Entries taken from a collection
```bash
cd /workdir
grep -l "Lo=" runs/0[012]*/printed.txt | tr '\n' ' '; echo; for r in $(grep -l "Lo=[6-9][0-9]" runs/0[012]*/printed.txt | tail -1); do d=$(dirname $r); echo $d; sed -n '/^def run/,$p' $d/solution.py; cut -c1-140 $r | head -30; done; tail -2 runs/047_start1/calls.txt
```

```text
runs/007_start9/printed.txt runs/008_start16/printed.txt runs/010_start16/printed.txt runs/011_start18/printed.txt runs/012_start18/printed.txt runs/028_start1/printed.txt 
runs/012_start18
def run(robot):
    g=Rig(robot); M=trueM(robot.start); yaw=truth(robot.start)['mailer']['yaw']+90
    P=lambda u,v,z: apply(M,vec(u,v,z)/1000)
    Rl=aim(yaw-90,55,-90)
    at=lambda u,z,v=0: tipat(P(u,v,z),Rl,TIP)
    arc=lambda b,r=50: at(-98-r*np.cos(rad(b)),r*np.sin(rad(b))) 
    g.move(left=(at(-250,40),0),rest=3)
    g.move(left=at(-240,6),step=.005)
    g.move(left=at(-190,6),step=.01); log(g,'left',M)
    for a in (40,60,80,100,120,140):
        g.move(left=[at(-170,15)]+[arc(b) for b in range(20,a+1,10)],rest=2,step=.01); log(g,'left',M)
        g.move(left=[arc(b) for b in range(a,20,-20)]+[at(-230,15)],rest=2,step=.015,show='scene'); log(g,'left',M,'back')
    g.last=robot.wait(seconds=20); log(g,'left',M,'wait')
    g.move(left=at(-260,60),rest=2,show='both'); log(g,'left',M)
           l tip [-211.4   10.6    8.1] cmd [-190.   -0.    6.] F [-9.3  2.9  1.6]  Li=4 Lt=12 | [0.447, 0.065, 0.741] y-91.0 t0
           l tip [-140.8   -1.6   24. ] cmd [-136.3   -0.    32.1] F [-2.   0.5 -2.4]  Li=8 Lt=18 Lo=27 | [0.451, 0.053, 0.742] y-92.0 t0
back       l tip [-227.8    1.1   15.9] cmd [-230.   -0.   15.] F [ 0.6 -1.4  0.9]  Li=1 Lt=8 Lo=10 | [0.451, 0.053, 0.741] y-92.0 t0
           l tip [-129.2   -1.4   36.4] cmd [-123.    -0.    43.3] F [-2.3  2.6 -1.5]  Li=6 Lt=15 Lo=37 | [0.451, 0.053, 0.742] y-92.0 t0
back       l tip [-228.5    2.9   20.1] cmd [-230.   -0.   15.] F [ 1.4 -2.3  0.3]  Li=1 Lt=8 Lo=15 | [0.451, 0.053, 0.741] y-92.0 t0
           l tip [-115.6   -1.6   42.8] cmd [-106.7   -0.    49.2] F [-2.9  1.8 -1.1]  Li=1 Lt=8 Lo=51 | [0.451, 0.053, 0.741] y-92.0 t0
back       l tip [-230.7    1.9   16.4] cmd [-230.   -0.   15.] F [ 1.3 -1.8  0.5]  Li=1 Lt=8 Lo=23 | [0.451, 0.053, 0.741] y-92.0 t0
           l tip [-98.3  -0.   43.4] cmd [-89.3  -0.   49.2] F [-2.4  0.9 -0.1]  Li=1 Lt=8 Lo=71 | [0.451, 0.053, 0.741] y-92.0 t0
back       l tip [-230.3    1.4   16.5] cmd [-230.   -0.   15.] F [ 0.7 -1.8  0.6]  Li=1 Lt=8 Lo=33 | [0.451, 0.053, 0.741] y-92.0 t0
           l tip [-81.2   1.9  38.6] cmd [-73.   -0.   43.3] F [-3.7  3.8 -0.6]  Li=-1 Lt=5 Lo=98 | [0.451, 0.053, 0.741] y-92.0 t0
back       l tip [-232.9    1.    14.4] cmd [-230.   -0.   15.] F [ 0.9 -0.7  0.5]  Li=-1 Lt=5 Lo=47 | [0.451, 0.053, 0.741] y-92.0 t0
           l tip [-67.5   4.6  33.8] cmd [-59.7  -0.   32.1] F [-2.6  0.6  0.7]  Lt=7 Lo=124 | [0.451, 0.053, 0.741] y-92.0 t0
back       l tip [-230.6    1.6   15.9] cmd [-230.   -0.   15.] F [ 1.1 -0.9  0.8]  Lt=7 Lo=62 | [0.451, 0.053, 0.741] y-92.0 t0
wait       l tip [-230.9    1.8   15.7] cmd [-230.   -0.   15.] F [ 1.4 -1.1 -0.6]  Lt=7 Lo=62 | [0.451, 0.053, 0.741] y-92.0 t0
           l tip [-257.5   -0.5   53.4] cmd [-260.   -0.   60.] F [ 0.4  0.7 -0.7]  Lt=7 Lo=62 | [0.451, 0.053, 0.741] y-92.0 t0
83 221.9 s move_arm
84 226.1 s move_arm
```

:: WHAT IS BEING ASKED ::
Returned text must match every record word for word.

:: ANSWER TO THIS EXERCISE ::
```bash
cd /workdir
grep -l "Lo=" runs/0[012]*/printed.txt | tr '\n' ' '; echo; for r in $(grep -l "Lo=[6-9][0-9]" runs/0[012]*/printed.txt | tail -1); do d=$(dirname $r); echo $d; sed -n '/^def run/,$p' $d/solution.py; cut -c1-140 $r | head -30; done; tail -2 runs/047_start1/calls.txt
```

```text
runs/007_start9/printed.txt runs/008_start16/printed.txt runs/010_start16/printed.txt runs/011_start18/printed.txt runs/012_start18/printed.txt runs/028_start1/printed.txt 
runs/012_start18
def run(robot):
    g=Rig(robot); M=trueM(robot.start); yaw=truth(robot.start)['mailer']['yaw']+90
    P=lambda u,v,z: apply(M,vec(u,v,z)/1000)
    Rl=aim(yaw-90,55,-90)
    at=lambda u,z,v=0: tipat(P(u,v,z),Rl,TIP)
    arc=lambda b,r=50: at(-98-r*np.cos(rad(b)),r*np.sin(rad(b))) 
    g.move(left=(at(-250,40),0),rest=3)
    g.move(left=at(-240,6),step=.005)
    g.move(left=at(-190,6),step=.01); log(g,'left',M)
    for a in (40,60,80,100,120,140):
        g.move(left=[at(-170,15)]+[arc(b) for b in range(20,a+1,10)],rest=2,step=.01); log(g,'left',M)
        g.move(left=[arc(b) for b in range(a,20,-20)]+[at(-230,15)],rest=2,step=.015,show='scene'); log(g,'left',M,'back')
    g.last=robot.wait(seconds=20); log(g,'left',M,'wait')
    g.move(left=at(-260,60),rest=2,show='both'); log(g,'left',M)
           l tip [-211.4   10.6    8.1] cmd [-190.   -0.    6.] F [-9.3  2.9  1.6]  Li=4 Lt=12 | [0.447, 0.065, 0.741] y-91.0 t0
           l tip [-140.8   -1.6   24. ] cmd [-136.3   -0.    32.1] F [-2.   0.5 -2.4]  Li=8 Lt=18 Lo=27 | [0.451, 0.053, 0.742] y-92.0 t0
back       l tip [-227.8    1.1   15.9] cmd [-230.   -0.   15.] F [ 0.6 -1.4  0.9]  Li=1 Lt=8 Lo=10 | [0.451, 0.053, 0.741] y-92.0 t0
           l tip [-129.2   -1.4   36.4] cmd [-123.    -0.    43.3] F [-2.3  2.6 -1.5]  Li=6 Lt=15 Lo=37 | [0.451, 0.053, 0.742] y-92.0 t0
back       l tip [-228.5    2.9   20.1] cmd [-230.   -0.   15.] F [ 1.4 -2.3  0.3]  Li=1 Lt=8 Lo=15 | [0.451, 0.053, 0.741] y-92.0 t0
           l tip [-115.6   -1.6   42.8] cmd [-106.7   -0.    49.2] F [-2.9  1.8 -1.1]  Li=1 Lt=8 Lo=51 | [0.451, 0.053, 0.741] y-92.0 t0
back       l tip [-230.7    1.9   16.4] cmd [-230.   -0.   15.] F [ 1.3 -1.8  0.5]  Li=1 Lt=8 Lo=23 | [0.451, 0.053, 0.741] y-92.0 t0
           l tip [-98.3  -0.   43.4] cmd [-89.3  -0.   49.2] F [-2.4  0.9 -0.1]  Li=1 Lt=8 Lo=71 | [0.451, 0.053, 0.741] y-92.0 t0
back       l tip [-230.3    1.4   16.5] cmd [-230.   -0.   15.] F [ 0.7 -1.8  0.6]  Li=1 Lt=8 Lo=33 | [0.451, 0.053, 0.741] y-92.0 t0
           l tip [-81.2   1.9  38.6] cmd [-73.   -0.   43.3] F [-3.7  3.8 -0.6]  Li=-1 Lt=5 Lo=98 | [0.451, 0.053, 0.741] y-92.0 t0
back       l tip [-232.9    1.    14.4] cmd [-230.   -0.   15.] F [ 0.9 -0.7  0.5]  Li=-1 Lt=5 Lo=47 | [0.451, 0.053, 0.741] y-92.0 t0
           l tip [-67.5   4.6  33.8] cmd [-59.7  -0.   32.1] F [-2.6  0.6  0.7]  Lt=7 Lo=124 | [0.451, 0.053, 0.741] y-92.0 t0
back       l tip [-230.6    1.6   15.9] cmd [-230.   -0.   15.] F [ 1.1 -0.9  0.8]  Lt=7 Lo=62 | [0.451, 0.053, 0.741] y-92.0 t0
wait       l tip [-230.9    1.8   15.7] cmd [-230.   -0.   15.] F [ 1.4 -1.1 -0.6]  Lt=7 Lo=62 | [0.451, 0.053, 0.741] y-92.0 t0
           l tip [-257.5   -0.5   53.4] cmd [-260.   -0.   60.] F [ 0.4  0.7 -0.7]  Lt=7 Lo=62 | [0.451, 0.053, 0.741] y-92.0 t0
83 221.9 s move_arm
84 226.1 s move_arm
```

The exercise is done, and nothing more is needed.